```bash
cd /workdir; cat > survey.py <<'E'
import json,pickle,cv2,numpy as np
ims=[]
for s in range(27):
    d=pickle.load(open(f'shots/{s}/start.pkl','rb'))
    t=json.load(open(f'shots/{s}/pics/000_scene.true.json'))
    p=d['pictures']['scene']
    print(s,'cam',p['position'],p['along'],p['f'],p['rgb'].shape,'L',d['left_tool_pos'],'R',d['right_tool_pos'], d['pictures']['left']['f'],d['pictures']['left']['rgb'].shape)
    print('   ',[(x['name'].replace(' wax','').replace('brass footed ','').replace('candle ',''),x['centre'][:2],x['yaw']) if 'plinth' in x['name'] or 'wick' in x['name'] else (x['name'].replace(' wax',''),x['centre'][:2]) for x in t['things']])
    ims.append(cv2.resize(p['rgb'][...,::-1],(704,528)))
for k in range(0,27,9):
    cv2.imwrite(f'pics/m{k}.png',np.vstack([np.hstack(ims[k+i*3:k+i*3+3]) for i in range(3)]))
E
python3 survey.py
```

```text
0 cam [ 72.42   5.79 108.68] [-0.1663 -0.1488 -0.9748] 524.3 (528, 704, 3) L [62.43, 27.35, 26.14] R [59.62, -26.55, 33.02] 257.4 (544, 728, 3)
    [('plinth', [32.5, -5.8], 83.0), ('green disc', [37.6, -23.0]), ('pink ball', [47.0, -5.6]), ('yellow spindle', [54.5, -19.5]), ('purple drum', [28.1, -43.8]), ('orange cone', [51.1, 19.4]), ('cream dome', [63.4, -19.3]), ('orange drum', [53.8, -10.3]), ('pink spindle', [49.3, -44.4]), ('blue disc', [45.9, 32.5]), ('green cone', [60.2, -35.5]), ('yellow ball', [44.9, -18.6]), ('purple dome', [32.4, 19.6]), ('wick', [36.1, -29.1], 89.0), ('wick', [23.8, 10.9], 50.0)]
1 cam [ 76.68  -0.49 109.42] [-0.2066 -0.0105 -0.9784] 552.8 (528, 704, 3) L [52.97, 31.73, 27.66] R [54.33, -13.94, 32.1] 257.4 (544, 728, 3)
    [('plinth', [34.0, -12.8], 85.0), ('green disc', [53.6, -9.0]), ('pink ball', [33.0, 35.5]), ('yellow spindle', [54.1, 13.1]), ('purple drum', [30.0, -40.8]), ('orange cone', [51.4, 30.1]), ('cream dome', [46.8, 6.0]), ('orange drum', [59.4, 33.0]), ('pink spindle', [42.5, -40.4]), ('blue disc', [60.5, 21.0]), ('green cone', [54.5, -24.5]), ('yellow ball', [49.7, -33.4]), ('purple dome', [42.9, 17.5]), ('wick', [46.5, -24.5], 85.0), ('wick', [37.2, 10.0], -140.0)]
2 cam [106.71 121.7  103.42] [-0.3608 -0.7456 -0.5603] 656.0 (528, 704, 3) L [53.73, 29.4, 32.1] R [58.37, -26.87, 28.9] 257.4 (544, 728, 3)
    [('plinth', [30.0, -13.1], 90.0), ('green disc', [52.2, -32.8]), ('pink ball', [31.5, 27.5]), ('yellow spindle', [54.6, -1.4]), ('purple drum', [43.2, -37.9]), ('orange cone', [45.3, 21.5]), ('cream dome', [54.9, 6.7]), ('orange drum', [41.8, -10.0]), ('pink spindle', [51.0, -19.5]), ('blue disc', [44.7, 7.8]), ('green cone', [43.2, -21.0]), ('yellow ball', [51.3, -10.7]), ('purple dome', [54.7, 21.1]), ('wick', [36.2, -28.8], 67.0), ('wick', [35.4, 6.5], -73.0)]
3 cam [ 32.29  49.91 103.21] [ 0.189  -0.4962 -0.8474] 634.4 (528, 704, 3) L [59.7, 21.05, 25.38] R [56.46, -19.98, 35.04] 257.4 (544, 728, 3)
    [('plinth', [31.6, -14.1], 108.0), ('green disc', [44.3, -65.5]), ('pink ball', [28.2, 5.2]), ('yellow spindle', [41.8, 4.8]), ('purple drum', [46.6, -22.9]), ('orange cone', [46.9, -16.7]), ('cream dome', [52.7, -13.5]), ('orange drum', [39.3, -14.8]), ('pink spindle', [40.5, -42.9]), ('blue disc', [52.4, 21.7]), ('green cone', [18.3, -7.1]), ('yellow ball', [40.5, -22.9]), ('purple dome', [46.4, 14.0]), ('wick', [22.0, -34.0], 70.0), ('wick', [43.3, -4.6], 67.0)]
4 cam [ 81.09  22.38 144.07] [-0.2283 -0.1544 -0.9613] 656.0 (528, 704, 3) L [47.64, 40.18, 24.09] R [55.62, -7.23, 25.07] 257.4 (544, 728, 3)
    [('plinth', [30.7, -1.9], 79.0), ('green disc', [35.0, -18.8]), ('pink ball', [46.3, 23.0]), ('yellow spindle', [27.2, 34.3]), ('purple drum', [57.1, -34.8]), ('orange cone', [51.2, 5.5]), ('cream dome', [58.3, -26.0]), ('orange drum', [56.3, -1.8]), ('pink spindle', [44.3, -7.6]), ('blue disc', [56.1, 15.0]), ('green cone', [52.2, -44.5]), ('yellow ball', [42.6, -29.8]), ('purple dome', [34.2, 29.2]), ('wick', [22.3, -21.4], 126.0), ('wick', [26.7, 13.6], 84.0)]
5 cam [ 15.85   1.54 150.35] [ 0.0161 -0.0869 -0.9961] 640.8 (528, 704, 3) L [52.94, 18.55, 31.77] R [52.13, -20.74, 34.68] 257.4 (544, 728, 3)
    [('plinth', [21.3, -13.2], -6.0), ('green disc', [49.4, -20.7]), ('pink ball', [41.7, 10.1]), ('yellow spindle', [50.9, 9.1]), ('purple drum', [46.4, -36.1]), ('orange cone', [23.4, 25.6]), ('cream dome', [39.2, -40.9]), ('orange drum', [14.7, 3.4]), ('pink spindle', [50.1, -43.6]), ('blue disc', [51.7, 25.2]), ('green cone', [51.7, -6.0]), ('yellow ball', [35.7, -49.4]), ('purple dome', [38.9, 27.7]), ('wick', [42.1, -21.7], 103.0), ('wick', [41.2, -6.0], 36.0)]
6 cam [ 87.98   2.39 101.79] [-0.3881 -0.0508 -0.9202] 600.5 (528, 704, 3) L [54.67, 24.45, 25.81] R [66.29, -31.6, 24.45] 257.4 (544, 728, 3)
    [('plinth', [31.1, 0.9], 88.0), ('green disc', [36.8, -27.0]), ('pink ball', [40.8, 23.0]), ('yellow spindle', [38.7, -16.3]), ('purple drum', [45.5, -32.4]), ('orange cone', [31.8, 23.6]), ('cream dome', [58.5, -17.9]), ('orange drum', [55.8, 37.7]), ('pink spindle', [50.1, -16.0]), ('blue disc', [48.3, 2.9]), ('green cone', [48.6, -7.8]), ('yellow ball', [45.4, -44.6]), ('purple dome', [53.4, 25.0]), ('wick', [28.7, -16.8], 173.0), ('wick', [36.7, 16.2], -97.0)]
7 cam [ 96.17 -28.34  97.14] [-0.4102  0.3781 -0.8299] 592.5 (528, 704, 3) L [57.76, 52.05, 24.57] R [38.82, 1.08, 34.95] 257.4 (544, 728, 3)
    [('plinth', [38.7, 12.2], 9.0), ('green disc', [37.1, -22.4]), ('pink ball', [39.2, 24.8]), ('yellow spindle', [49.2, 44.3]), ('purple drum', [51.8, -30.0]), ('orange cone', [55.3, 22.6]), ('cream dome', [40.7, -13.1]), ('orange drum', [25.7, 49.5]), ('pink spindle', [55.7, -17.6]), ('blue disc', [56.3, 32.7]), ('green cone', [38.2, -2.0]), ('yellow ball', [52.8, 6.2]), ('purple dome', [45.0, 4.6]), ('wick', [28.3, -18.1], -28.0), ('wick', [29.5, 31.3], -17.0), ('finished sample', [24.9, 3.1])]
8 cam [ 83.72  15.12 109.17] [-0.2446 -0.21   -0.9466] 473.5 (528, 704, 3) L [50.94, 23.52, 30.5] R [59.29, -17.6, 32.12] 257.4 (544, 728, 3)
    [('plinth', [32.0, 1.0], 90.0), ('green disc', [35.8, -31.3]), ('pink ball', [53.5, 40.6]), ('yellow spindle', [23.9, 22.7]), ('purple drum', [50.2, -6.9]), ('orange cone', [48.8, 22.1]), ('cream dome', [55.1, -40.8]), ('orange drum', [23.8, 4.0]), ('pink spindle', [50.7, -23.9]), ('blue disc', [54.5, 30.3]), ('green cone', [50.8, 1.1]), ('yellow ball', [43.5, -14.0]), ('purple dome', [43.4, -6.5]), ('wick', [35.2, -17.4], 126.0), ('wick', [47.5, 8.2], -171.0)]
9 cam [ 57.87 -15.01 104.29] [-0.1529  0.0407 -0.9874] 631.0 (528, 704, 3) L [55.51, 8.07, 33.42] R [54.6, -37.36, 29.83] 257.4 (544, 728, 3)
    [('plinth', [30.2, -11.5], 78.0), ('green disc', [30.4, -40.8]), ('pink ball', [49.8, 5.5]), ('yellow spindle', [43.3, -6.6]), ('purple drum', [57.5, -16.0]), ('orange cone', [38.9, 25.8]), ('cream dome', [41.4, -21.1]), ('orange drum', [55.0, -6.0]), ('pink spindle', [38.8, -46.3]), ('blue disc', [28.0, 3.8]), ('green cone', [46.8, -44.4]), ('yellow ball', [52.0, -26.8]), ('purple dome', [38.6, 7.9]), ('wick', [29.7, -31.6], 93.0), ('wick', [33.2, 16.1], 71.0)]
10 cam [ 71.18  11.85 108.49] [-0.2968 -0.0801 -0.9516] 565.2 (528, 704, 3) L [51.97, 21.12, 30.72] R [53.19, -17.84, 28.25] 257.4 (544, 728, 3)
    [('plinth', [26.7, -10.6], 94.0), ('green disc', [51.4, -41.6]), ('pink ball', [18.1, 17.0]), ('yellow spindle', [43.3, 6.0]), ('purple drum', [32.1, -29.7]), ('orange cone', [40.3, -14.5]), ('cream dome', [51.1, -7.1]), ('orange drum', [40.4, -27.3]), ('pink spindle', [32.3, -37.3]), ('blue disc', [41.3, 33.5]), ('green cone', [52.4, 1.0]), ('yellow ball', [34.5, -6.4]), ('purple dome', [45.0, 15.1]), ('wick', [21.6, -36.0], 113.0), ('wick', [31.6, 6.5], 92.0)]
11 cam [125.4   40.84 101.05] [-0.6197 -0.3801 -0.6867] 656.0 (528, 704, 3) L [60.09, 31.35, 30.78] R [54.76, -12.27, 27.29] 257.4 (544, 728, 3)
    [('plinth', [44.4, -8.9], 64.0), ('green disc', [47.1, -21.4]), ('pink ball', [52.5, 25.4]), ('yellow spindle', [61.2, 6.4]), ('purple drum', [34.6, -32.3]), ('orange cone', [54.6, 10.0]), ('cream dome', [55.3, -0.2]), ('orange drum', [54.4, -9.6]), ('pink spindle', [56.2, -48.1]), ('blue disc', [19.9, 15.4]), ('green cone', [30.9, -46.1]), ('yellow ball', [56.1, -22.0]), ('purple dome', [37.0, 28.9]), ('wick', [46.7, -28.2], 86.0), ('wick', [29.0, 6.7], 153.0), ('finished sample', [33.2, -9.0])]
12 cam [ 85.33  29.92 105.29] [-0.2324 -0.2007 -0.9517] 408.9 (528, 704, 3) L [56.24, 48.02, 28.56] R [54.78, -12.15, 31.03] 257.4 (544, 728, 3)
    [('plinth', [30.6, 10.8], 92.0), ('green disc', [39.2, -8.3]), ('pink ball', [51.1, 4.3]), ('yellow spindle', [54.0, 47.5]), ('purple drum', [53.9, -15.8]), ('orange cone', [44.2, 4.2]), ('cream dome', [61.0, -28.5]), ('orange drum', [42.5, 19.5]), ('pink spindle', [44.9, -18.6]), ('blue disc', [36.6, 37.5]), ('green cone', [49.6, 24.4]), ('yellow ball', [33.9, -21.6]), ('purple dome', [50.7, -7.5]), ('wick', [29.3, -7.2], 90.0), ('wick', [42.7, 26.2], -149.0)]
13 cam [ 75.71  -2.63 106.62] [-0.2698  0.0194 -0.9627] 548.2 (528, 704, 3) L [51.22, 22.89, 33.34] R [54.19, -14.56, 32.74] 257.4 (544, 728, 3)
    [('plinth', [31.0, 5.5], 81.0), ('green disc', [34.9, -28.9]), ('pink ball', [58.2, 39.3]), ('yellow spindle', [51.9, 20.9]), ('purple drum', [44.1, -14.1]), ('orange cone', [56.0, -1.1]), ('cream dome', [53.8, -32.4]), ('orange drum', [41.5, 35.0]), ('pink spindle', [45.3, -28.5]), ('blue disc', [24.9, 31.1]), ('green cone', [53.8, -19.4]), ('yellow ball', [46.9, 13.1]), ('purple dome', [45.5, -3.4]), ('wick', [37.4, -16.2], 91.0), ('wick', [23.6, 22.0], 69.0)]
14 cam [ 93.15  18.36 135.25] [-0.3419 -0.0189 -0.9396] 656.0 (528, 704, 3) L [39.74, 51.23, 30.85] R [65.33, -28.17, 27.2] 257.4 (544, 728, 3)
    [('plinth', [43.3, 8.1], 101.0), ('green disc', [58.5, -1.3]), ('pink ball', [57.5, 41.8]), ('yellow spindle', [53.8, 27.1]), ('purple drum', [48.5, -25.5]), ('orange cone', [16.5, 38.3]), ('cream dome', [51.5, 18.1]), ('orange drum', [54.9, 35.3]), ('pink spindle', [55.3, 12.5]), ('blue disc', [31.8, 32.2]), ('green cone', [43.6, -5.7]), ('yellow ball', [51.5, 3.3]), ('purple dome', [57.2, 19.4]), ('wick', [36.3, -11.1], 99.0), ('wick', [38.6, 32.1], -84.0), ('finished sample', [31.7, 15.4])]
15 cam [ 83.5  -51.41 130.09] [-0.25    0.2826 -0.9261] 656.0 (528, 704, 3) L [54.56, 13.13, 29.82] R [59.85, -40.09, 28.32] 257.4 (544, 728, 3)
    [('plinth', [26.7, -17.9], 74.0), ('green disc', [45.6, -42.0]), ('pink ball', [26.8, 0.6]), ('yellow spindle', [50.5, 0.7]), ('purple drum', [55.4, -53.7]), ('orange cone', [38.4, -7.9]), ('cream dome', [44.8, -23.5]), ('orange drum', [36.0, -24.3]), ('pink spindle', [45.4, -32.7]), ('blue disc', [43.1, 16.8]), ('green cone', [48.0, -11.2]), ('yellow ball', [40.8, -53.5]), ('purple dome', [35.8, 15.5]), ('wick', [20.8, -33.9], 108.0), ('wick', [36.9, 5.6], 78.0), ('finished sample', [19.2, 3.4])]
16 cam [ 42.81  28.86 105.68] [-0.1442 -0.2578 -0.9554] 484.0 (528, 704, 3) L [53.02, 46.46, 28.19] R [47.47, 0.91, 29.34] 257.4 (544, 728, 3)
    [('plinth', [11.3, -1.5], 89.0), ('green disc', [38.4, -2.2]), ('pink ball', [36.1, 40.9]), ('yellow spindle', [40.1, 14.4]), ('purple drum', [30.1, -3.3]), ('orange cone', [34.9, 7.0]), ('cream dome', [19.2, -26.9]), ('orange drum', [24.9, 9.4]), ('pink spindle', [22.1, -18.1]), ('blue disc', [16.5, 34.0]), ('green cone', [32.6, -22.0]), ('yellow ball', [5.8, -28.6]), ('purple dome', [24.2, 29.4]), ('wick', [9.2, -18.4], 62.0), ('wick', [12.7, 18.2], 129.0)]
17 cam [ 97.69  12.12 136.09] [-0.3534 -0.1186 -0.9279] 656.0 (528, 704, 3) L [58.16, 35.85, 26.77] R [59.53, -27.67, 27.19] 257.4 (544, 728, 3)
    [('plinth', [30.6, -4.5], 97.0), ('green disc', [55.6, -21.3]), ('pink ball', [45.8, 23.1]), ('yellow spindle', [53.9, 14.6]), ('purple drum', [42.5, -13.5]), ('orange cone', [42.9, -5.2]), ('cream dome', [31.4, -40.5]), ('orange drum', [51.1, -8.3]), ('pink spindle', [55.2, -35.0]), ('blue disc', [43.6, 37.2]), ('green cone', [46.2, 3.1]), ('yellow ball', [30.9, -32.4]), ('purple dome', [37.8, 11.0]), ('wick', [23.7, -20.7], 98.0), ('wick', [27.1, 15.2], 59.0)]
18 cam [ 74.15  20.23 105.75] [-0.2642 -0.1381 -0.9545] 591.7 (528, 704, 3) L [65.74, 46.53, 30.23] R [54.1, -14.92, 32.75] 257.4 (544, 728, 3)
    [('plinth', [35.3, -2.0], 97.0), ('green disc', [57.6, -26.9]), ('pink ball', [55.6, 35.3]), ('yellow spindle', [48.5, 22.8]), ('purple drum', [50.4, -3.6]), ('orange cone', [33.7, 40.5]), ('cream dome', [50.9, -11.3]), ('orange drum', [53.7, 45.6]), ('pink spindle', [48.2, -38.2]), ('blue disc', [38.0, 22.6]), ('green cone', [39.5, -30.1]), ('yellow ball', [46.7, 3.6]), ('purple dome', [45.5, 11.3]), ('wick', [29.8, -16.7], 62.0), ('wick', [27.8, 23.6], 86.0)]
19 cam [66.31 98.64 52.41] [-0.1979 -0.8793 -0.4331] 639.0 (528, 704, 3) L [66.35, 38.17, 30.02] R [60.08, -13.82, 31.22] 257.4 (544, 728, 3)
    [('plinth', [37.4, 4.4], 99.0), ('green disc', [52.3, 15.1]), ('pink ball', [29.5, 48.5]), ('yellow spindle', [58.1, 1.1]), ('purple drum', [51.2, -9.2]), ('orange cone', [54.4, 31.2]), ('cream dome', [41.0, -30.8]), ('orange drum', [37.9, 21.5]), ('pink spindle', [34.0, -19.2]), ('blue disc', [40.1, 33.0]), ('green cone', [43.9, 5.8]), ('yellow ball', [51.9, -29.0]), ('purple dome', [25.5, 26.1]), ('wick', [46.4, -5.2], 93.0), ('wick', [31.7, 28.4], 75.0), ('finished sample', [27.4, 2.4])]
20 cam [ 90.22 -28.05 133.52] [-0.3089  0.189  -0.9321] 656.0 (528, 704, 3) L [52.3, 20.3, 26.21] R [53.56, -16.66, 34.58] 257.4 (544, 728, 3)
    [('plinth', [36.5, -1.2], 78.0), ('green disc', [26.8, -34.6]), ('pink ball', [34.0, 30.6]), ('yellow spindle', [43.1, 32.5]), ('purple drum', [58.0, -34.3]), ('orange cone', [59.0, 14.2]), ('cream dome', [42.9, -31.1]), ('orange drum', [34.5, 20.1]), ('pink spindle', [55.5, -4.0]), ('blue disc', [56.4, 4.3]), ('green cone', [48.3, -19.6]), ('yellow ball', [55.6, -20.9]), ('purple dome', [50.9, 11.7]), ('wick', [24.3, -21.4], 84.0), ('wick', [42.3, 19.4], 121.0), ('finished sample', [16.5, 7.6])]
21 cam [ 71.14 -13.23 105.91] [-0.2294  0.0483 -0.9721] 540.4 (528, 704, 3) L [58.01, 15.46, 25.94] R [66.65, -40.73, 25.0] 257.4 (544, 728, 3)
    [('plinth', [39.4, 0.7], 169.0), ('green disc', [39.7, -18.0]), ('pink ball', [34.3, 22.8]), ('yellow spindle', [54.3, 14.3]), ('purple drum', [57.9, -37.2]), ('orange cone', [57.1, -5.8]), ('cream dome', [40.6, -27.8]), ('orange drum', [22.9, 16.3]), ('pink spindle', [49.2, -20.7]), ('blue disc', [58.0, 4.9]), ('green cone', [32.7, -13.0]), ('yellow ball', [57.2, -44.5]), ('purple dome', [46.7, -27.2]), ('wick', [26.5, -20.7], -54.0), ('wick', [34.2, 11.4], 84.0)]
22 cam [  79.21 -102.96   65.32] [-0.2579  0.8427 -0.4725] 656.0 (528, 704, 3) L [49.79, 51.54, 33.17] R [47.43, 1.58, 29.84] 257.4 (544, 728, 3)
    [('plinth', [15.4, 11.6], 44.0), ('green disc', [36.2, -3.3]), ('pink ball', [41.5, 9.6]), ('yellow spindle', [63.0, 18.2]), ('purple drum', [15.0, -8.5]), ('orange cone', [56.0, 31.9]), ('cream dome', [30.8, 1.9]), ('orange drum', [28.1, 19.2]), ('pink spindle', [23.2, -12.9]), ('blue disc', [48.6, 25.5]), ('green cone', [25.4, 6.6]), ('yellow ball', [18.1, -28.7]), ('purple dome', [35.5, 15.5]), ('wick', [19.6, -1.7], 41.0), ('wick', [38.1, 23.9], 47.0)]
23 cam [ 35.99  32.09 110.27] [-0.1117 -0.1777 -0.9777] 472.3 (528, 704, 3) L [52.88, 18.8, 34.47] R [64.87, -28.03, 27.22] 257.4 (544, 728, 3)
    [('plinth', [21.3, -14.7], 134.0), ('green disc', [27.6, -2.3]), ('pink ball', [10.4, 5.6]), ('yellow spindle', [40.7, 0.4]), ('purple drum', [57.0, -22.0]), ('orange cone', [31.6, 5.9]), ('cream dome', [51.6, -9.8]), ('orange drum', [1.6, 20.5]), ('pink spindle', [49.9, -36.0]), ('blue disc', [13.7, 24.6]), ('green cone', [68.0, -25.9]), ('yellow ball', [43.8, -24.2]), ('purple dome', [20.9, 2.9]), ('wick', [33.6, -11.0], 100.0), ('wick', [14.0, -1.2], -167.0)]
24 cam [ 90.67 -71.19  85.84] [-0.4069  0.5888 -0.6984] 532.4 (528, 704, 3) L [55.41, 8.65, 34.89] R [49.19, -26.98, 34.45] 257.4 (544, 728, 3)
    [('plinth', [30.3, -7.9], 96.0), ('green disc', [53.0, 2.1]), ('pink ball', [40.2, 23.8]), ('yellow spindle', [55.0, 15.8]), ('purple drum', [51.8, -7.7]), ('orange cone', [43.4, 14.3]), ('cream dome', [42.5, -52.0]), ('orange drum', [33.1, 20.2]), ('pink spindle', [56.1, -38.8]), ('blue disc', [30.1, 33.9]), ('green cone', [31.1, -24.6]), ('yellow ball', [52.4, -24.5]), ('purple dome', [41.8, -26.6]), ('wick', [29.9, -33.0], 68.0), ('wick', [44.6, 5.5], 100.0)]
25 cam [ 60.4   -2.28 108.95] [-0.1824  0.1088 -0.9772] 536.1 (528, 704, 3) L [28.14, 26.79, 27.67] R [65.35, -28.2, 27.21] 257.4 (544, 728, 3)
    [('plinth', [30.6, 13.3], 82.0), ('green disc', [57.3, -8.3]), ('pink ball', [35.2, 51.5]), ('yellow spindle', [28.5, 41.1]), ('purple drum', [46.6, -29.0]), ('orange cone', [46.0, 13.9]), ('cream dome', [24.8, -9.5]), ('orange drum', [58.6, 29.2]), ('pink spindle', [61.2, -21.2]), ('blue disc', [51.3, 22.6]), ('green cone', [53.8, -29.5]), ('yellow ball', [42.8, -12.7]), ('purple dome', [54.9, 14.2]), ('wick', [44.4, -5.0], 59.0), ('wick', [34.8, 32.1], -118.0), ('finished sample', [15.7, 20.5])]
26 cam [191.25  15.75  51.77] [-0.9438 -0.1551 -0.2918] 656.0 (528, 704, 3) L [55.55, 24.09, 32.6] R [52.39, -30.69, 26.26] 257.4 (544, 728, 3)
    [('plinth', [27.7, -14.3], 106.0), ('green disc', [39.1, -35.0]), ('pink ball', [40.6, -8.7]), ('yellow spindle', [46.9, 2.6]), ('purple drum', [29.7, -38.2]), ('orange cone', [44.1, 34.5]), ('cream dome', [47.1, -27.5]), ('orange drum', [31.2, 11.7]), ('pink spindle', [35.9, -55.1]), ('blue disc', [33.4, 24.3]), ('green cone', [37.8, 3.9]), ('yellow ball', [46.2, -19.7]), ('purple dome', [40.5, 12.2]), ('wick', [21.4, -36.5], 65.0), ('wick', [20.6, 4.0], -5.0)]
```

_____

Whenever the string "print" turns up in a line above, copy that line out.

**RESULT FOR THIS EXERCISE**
    print(s,'cam',p['position'],p['along'],p['f'],p['rgb'].shape,'L',d['left_tool_pos'],'R',d['right_tool_pos'], d['pictures']['left']['f'],d['pictures']['left']['rgb'].shape)
    print('   ',[(x['name'].replace(' wax','').replace('brass footed ','').replace('candle ',''),x['centre'][:2],x['yaw']) if 'plinth' in x['name'] or 'wick' in x['name'] else (x['name'].replace(' wax',''),x['centre'][:2]) for x in t['things']])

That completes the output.